Omega 3 – Was ist das überhaupt?

Omega 3 muss über die Nahrung aufgenommen werden

Omega 3-Fettsäuren sind ungesättigte Fettsäuren, die an einer bestimmten Stelle eine Doppelbindung haben. Zu den wichtigsten Vertretern gehören die α-Linolensäure (ALA), die Eicosapentaensäure (EPA) und die Docosahexaensäure (DHA). Sie können nicht vom Körper hergestellt und auch nur schwer ineinander umgewandelt werden. Deshalb muss ihre Zufuhr über die Nahrung geschehen.

So wirken Omega 3-Fettsäuren im Körper

Vor allem in Zellen wirken Omega 3-Fettsäuren

Omega 3-Fettsäuren sind ein wichtiger Bestandteil der Zellmembranen. Sie sorgen dafür, dass die Hüllen um die Zellen elastisch und geschmeidig bleiben. Ausserdem benötigt der Körper sie zur Produktion bestimmter Hormone. Viele von ihnen wirken entzündungshemmend, daher haben einige Forscher die Theorie aufgestellt, dass ein Mangel an Omega 3-Fettsäuren chronische Entzündungen im Körper begünstigt.

Omega 3 und Omega 6 – eine Frage der Balance

Omega 3 und Omega 6 sollten immer in Balance sein

Viele Studien konnten mittlerweile nachweisen, dass es bei der Wirkung von Omega 3-Fettsäuren nicht auf die Zufuhr insgesamt ankommt. Viel wichtiger ist das Verhältnis zwischen Omega 3- und Omega 6-Fettsäuren. Omega 6 sind die Gegenspieler der Omega 3-Fettsäuren: Sie fördern Entzündungen, sind aber ebenfalls als Baustein und für viele wichtige Stoffwechselvorgänge unersetzlich.
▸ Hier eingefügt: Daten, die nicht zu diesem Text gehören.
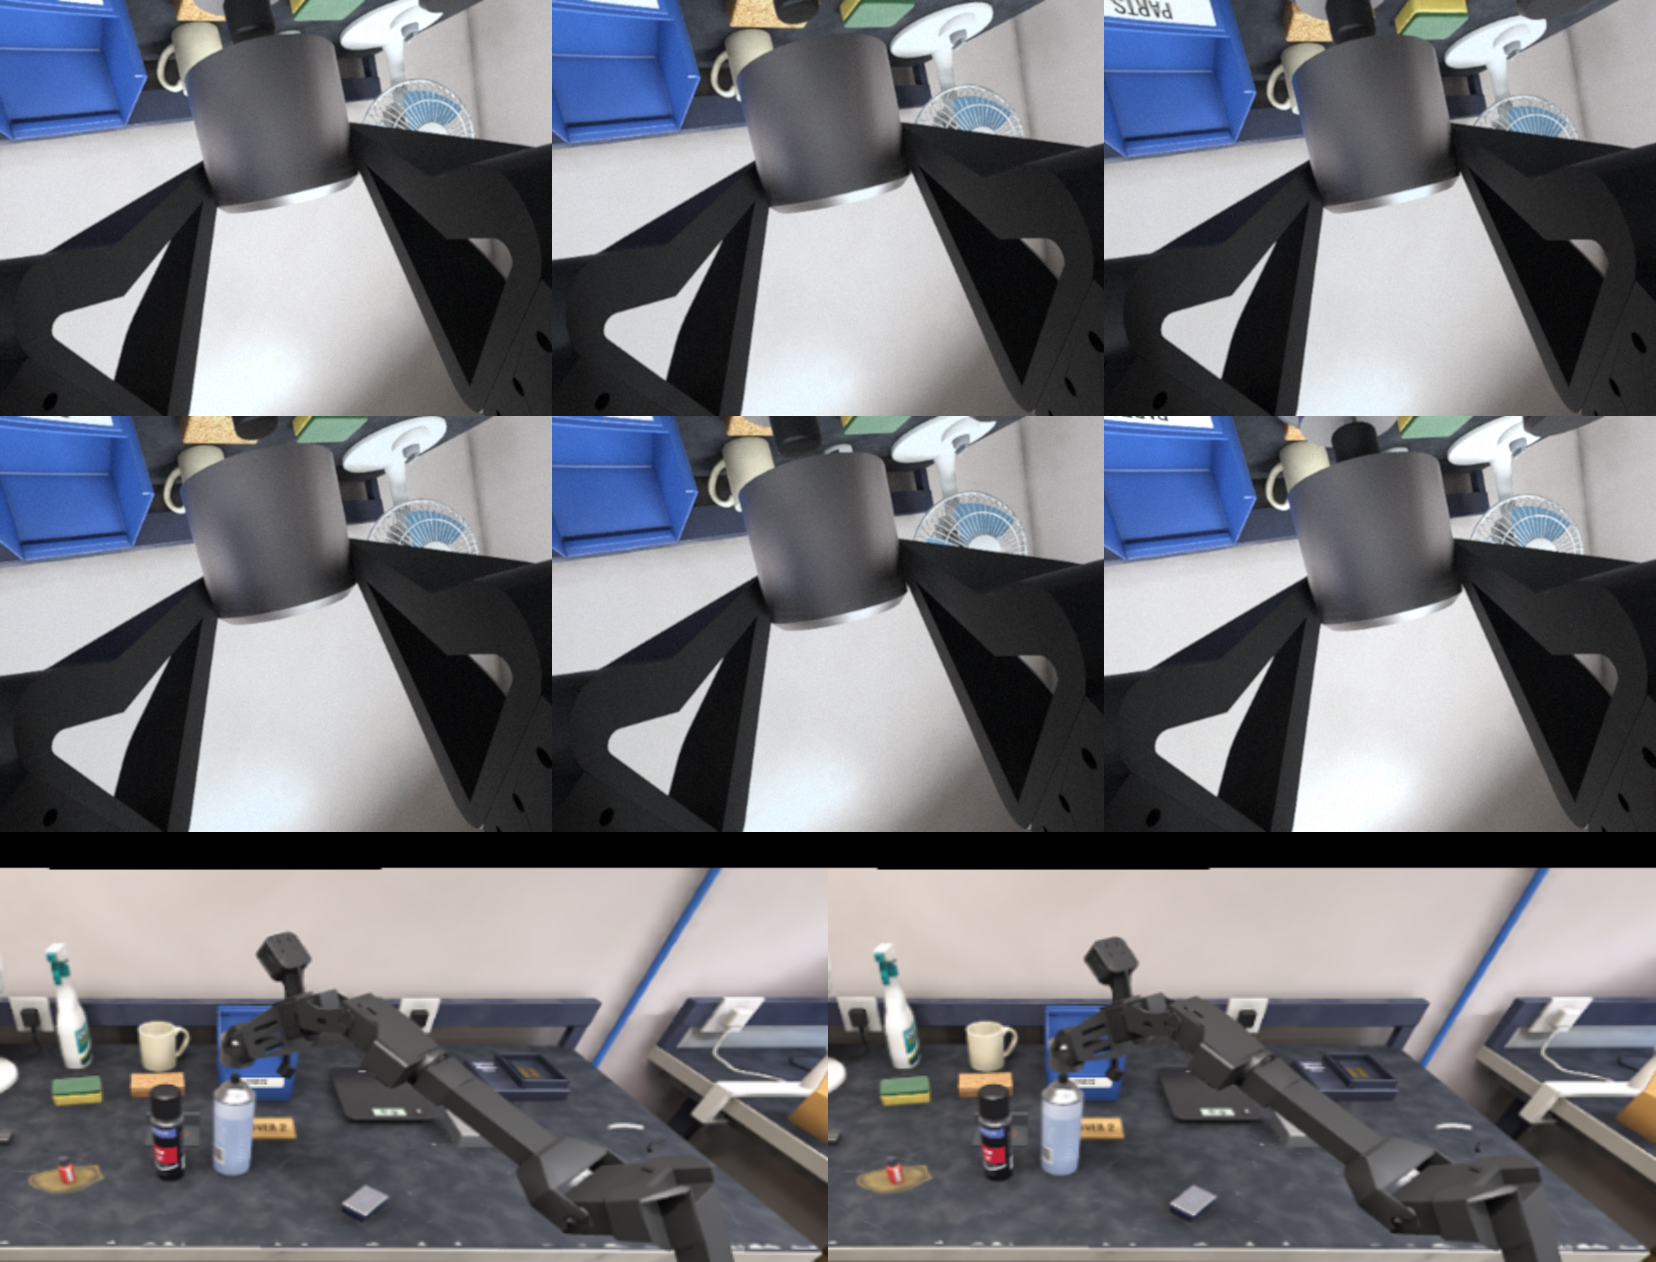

Lebensmittel mit hohem Omega 3-Anteil

Fisch enthält viele Omega 3- und Omega 6-Fettsäuren

ALA ist fast ausschliesslich in pflanzlichen Ölen wie Leinöl, Chiaöl, Hanföl, Walnussöl, Rapsöl und Sojaöl sowie deren Samen enthalten. EPA und DHA kommen hingegen (ausser in Algen) nur in fettem Seefisch wie Lachs, Sardellen, Sardinen, Hering und Makrele vor. Um den Bedarf an Omega 3-Fettsäuren zu decken, solltest Du ein- bis zweimal pro Woche 100 bis 150 Gramm fetten Fisch essen.

Ausserdem solltest Du pflanzliche Öle mit einem schlechten Omega 3- zu Omega 6-Verhältnis wie Sonnenblumenöl meiden. Greife stattdessen lieber zu folgenden Fetten:

  • Leinöl
  • Hanföl
  • Rapsöl
  • Walnussöl
  • Olivenöl
  • Margarine
  • Butter

Omega 3-Fettsäuren als Nahrungsergänzung

Omega 3 und 6 können als Nahrungsergänzung genommen werden

Nicht jeder mag Fisch und möchte diesen mehrmals die Woche essen. Zudem ist fettreicher Fisch oft teuer. Fischölkapseln sind eine gute Alternative, die den Bedarf an Omega 3-Fettsäuren günstig und einfach decken. Allerdings solltest Du die verschiedenen Angebote ausführlich vergleichen, da sich der Gehalt an EPA und DHA stark unterscheiden kann.